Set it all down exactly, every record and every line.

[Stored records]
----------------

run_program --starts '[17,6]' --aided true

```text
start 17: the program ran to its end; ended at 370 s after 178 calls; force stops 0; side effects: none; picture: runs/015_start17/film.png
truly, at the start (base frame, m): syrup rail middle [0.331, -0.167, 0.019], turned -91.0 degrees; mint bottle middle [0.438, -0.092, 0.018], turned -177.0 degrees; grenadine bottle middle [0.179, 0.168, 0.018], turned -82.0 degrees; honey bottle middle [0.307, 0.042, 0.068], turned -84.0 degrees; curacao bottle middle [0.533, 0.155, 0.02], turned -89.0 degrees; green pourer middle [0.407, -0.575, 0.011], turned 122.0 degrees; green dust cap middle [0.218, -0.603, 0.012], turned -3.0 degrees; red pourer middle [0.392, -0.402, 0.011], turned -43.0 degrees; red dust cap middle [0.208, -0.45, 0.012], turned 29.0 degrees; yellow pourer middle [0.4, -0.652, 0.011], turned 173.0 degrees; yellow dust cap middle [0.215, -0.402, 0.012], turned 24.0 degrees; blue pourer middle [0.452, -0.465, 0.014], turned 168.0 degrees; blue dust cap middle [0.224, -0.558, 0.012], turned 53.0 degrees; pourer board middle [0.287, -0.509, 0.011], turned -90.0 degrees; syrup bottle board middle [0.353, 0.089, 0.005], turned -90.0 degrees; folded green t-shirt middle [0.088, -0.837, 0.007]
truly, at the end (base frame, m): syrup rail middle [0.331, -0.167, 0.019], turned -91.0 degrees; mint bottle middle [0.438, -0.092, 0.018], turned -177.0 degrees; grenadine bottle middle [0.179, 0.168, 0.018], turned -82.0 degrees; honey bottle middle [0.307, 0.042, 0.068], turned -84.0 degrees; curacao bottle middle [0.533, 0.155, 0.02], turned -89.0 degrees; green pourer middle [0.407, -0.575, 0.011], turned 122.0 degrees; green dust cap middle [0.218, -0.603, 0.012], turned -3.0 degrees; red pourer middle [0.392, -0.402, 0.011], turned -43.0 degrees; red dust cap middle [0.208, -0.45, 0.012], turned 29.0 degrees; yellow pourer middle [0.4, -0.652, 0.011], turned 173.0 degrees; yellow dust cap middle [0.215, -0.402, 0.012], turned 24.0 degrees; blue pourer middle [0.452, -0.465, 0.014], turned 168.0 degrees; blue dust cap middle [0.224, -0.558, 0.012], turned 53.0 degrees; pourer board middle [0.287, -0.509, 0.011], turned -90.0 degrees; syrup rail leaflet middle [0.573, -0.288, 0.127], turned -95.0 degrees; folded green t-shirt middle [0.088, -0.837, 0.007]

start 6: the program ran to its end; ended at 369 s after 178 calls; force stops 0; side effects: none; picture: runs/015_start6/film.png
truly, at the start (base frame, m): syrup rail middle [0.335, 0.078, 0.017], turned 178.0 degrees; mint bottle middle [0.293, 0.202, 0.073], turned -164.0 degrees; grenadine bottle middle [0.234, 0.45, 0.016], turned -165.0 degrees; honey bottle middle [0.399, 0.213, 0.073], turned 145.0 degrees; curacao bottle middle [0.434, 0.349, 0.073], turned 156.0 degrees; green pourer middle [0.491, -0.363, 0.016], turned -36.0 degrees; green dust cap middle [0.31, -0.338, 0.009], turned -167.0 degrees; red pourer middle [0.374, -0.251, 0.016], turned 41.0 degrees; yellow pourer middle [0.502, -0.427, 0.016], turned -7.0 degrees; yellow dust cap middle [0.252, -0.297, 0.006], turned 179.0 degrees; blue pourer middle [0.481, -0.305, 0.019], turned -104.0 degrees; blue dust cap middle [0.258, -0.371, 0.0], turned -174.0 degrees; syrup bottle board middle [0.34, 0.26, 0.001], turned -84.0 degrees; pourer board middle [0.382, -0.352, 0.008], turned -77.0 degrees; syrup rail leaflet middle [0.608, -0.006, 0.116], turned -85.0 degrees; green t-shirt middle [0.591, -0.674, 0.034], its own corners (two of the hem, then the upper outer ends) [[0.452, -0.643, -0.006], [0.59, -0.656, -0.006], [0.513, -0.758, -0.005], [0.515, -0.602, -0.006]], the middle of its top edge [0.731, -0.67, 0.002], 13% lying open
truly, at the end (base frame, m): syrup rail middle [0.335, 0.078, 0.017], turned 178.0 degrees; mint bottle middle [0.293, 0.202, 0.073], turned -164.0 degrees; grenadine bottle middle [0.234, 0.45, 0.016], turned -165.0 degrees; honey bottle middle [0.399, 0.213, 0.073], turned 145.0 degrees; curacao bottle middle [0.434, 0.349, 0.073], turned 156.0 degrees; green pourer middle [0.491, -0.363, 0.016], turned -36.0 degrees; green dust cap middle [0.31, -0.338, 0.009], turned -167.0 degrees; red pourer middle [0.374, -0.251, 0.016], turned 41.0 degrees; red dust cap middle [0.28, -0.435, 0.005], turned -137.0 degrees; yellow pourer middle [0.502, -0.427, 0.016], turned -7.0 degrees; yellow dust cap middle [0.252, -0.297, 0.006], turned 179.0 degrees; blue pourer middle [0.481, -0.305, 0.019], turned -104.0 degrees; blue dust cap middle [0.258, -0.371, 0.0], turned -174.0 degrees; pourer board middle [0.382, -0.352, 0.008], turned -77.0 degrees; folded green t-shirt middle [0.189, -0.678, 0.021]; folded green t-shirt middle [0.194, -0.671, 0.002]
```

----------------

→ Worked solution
run_program --starts '[17,6]' --aided true

```text
start 17: the program ran to its end; ended at 370 s after 178 calls; force stops 0; side effects: none; picture: runs/015_start17/film.png
truly, at the start (base frame, m): syrup rail middle [0.331, -0.167, 0.019], turned -91.0 degrees; mint bottle middle [0.438, -0.092, 0.018], turned -177.0 degrees; grenadine bottle middle [0.179, 0.168, 0.018], turned -82.0 degrees; honey bottle middle [0.307, 0.042, 0.068], turned -84.0 degrees; curacao bottle middle [0.533, 0.155, 0.02], turned -89.0 degrees; green pourer middle [0.407, -0.575, 0.011], turned 122.0 degrees; green dust cap middle [0.218, -0.603, 0.012], turned -3.0 degrees; red pourer middle [0.392, -0.402, 0.011], turned -43.0 degrees; red dust cap middle [0.208, -0.45, 0.012], turned 29.0 degrees; yellow pourer middle [0.4, -0.652, 0.011], turned 173.0 degrees; yellow dust cap middle [0.215, -0.402, 0.012], turned 24.0 degrees; blue pourer middle [0.452, -0.465, 0.014], turned 168.0 degrees; blue dust cap middle [0.224, -0.558, 0.012], turned 53.0 degrees; pourer board middle [0.287, -0.509, 0.011], turned -90.0 degrees; syrup bottle board middle [0.353, 0.089, 0.005], turned -90.0 degrees; folded green t-shirt middle [0.088, -0.837, 0.007]
truly, at the end (base frame, m): syrup rail middle [0.331, -0.167, 0.019], turned -91.0 degrees; mint bottle middle [0.438, -0.092, 0.018], turned -177.0 degrees; grenadine bottle middle [0.179, 0.168, 0.018], turned -82.0 degrees; honey bottle middle [0.307, 0.042, 0.068], turned -84.0 degrees; curacao bottle middle [0.533, 0.155, 0.02], turned -89.0 degrees; green pourer middle [0.407, -0.575, 0.011], turned 122.0 degrees; green dust cap middle [0.218, -0.603, 0.012], turned -3.0 degrees; red pourer middle [0.392, -0.402, 0.011], turned -43.0 degrees; red dust cap middle [0.208, -0.45, 0.012], turned 29.0 degrees; yellow pourer middle [0.4, -0.652, 0.011], turned 173.0 degrees; yellow dust cap middle [0.215, -0.402, 0.012], turned 24.0 degrees; blue pourer middle [0.452, -0.465, 0.014], turned 168.0 degrees; blue dust cap middle [0.224, -0.558, 0.012], turned 53.0 degrees; pourer board middle [0.287, -0.509, 0.011], turned -90.0 degrees; syrup rail leaflet middle [0.573, -0.288, 0.127], turned -95.0 degrees; folded green t-shirt middle [0.088, -0.837, 0.007]

start 6: the program ran to its end; ended at 369 s after 178 calls; force stops 0; side effects: none; picture: runs/015_start6/film.png
truly, at the start (base frame, m): syrup rail middle [0.335, 0.078, 0.017], turned 178.0 degrees; mint bottle middle [0.293, 0.202, 0.073], turned -164.0 degrees; grenadine bottle middle [0.234, 0.45, 0.016], turned -165.0 degrees; honey bottle middle [0.399, 0.213, 0.073], turned 145.0 degrees; curacao bottle middle [0.434, 0.349, 0.073], turned 156.0 degrees; green pourer middle [0.491, -0.363, 0.016], turned -36.0 degrees; green dust cap middle [0.31, -0.338, 0.009], turned -167.0 degrees; red pourer middle [0.374, -0.251, 0.016], turned 41.0 degrees; yellow pourer middle [0.502, -0.427, 0.016], turned -7.0 degrees; yellow dust cap middle [0.252, -0.297, 0.006], turned 179.0 degrees; blue pourer middle [0.481, -0.305, 0.019], turned -104.0 degrees; blue dust cap middle [0.258, -0.371, 0.0], turned -174.0 degrees; syrup bottle board middle [0.34, 0.26, 0.001], turned -84.0 degrees; pourer board middle [0.382, -0.352, 0.008], turned -77.0 degrees; syrup rail leaflet middle [0.608, -0.006, 0.116], turned -85.0 degrees; green t-shirt middle [0.591, -0.674, 0.034], its own corners (two of the hem, then the upper outer ends) [[0.452, -0.643, -0.006], [0.59, -0.656, -0.006], [0.513, -0.758, -0.005], [0.515, -0.602, -0.006]], the middle of its top edge [0.731, -0.67, 0.002], 13% lying open
truly, at the end (base frame, m): syrup rail middle [0.335, 0.078, 0.017], turned 178.0 degrees; mint bottle middle [0.293, 0.202, 0.073], turned -164.0 degrees; grenadine bottle middle [0.234, 0.45, 0.016], turned -165.0 degrees; honey bottle middle [0.399, 0.213, 0.073], turned 145.0 degrees; curacao bottle middle [0.434, 0.349, 0.073], turned 156.0 degrees; green pourer middle [0.491, -0.363, 0.016], turned -36.0 degrees; green dust cap middle [0.31, -0.338, 0.009], turned -167.0 degrees; red pourer middle [0.374, -0.251, 0.016], turned 41.0 degrees; red dust cap middle [0.28, -0.435, 0.005], turned -137.0 degrees; yellow pourer middle [0.502, -0.427, 0.016], turned -7.0 degrees; yellow dust cap middle [0.252, -0.297, 0.006], turned 179.0 degrees; blue pourer middle [0.481, -0.305, 0.019], turned -104.0 degrees; blue dust cap middle [0.258, -0.371, 0.0], turned -174.0 degrees; pourer board middle [0.382, -0.352, 0.008], turned -77.0 degrees; folded green t-shirt middle [0.189, -0.678, 0.021]; folded green t-shirt middle [0.194, -0.671, 0.002]
```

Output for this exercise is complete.